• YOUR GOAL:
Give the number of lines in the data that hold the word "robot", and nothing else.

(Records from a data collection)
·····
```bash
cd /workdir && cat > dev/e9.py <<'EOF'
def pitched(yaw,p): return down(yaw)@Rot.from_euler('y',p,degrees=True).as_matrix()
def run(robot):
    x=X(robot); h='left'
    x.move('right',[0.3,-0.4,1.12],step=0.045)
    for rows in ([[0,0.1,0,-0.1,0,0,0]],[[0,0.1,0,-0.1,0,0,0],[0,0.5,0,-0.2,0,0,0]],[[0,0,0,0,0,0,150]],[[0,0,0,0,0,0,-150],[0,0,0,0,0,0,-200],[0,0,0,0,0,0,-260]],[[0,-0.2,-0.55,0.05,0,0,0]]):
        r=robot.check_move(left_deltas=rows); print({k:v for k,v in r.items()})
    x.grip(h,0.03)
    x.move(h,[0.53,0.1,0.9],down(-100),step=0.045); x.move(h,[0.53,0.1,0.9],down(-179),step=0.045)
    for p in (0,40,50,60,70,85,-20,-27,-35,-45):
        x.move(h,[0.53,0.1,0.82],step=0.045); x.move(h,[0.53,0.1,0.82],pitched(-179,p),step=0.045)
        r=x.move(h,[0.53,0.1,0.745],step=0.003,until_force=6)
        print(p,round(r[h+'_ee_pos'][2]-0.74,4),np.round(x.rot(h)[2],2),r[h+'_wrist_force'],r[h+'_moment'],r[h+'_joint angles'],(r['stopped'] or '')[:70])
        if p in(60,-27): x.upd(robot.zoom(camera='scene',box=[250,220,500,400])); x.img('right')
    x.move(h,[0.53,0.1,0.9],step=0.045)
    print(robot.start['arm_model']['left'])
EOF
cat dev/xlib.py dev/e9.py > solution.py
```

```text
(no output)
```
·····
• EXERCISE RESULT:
5